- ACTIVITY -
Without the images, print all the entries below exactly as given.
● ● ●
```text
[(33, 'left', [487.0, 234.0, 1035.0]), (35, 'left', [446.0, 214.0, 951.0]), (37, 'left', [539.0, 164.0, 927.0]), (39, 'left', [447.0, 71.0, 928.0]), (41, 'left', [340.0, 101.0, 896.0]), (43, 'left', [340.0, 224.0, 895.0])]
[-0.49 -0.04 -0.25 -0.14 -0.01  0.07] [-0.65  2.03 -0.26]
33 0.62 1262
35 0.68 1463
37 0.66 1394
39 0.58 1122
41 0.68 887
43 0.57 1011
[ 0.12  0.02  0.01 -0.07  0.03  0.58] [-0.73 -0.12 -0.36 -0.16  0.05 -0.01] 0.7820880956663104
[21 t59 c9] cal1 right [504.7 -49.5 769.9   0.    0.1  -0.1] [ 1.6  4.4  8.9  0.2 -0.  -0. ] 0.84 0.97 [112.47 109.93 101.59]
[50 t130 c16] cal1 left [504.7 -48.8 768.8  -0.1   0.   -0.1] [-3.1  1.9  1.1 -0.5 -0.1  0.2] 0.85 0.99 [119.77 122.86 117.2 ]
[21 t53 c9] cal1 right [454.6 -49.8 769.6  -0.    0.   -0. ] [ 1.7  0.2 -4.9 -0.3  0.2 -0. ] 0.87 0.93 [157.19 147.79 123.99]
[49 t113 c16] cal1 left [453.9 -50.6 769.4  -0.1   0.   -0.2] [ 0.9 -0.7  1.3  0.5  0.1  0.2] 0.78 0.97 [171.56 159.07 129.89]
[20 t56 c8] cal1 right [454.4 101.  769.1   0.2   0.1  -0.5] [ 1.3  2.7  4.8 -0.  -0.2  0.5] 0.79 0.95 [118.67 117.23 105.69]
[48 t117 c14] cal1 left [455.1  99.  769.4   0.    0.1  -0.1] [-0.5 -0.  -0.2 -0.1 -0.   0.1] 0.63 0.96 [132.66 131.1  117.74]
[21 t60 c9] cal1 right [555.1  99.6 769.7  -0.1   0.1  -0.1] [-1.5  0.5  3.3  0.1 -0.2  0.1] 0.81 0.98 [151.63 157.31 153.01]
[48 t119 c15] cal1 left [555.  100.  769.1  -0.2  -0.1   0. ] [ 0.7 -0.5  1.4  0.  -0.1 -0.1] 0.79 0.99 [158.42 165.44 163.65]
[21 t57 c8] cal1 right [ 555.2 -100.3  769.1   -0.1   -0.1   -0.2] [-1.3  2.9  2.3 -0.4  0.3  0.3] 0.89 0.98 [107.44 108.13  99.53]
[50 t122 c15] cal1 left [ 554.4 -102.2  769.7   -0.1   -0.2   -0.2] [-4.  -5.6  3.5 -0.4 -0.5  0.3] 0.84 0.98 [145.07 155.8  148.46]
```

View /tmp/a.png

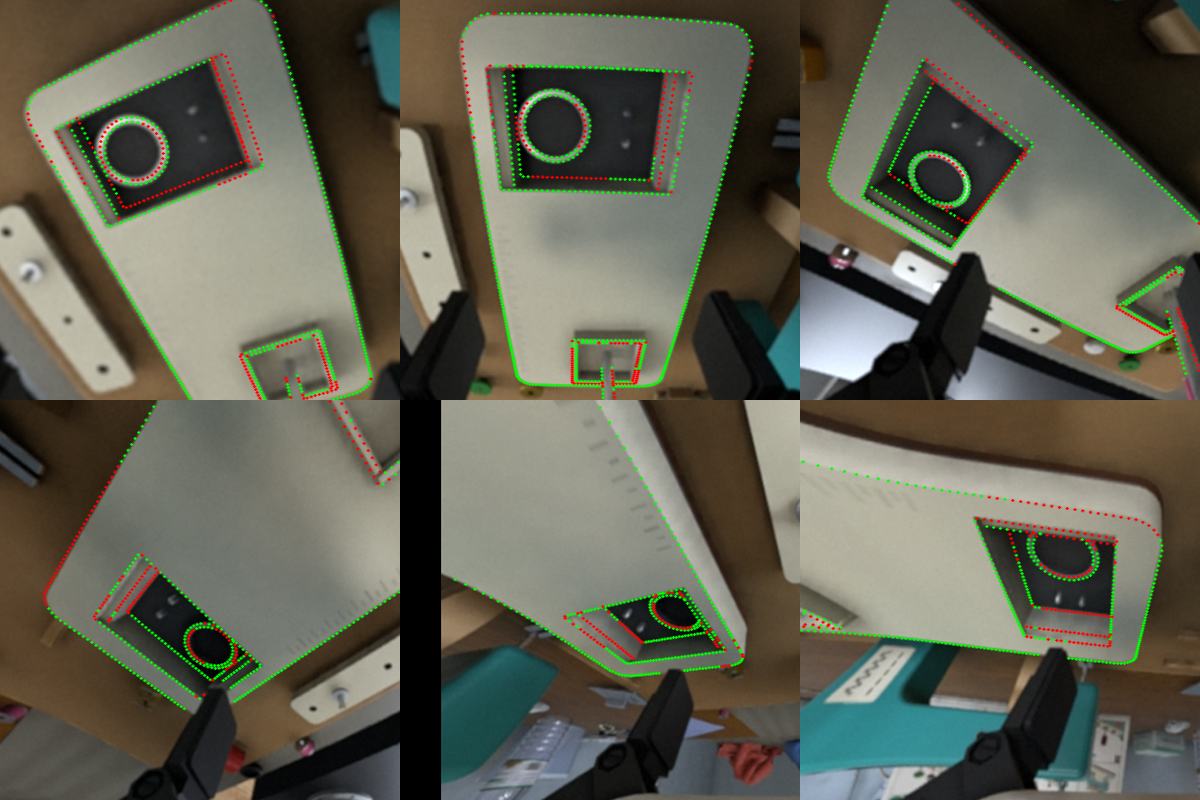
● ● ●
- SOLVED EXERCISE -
```text
[(33, 'left', [487.0, 234.0, 1035.0]), (35, 'left', [446.0, 214.0, 951.0]), (37, 'left', [539.0, 164.0, 927.0]), (39, 'left', [447.0, 71.0, 928.0]), (41, 'left', [340.0, 101.0, 896.0]), (43, 'left', [340.0, 224.0, 895.0])]
[-0.49 -0.04 -0.25 -0.14 -0.01  0.07] [-0.65  2.03 -0.26]
33 0.62 1262
35 0.68 1463
37 0.66 1394
39 0.58 1122
41 0.68 887
43 0.57 1011
[ 0.12  0.02  0.01 -0.07  0.03  0.58] [-0.73 -0.12 -0.36 -0.16  0.05 -0.01] 0.7820880956663104
[21 t59 c9] cal1 right [504.7 -49.5 769.9   0.    0.1  -0.1] [ 1.6  4.4  8.9  0.2 -0.  -0. ] 0.84 0.97 [112.47 109.93 101.59]
[50 t130 c16] cal1 left [504.7 -48.8 768.8  -0.1   0.   -0.1] [-3.1  1.9  1.1 -0.5 -0.1  0.2] 0.85 0.99 [119.77 122.86 117.2 ]
[21 t53 c9] cal1 right [454.6 -49.8 769.6  -0.    0.   -0. ] [ 1.7  0.2 -4.9 -0.3  0.2 -0. ] 0.87 0.93 [157.19 147.79 123.99]
[49 t113 c16] cal1 left [453.9 -50.6 769.4  -0.1   0.   -0.2] [ 0.9 -0.7  1.3  0.5  0.1  0.2] 0.78 0.97 [171.56 159.07 129.89]
[20 t56 c8] cal1 right [454.4 101.  769.1   0.2   0.1  -0.5] [ 1.3  2.7  4.8 -0.  -0.2  0.5] 0.79 0.95 [118.67 117.23 105.69]
[48 t117 c14] cal1 left [455.1  99.  769.4   0.    0.1  -0.1] [-0.5 -0.  -0.2 -0.1 -0.   0.1] 0.63 0.96 [132.66 131.1  117.74]
[21 t60 c9] cal1 right [555.1  99.6 769.7  -0.1   0.1  -0.1] [-1.5  0.5  3.3  0.1 -0.2  0.1] 0.81 0.98 [151.63 157.31 153.01]
[48 t119 c15] cal1 left [555.  100.  769.1  -0.2  -0.1   0. ] [ 0.7 -0.5  1.4  0.  -0.1 -0.1] 0.79 0.99 [158.42 165.44 163.65]
[21 t57 c8] cal1 right [ 555.2 -100.3  769.1   -0.1   -0.1   -0.2] [-1.3  2.9  2.3 -0.4  0.3  0.3] 0.89 0.98 [107.44 108.13  99.53]
[50 t122 c15] cal1 left [ 554.4 -102.2  769.7   -0.1   -0.2   -0.2] [-4.  -5.6  3.5 -0.4 -0.5  0.3] 0.84 0.98 [145.07 155.8  148.46]
```

View /tmp/a.png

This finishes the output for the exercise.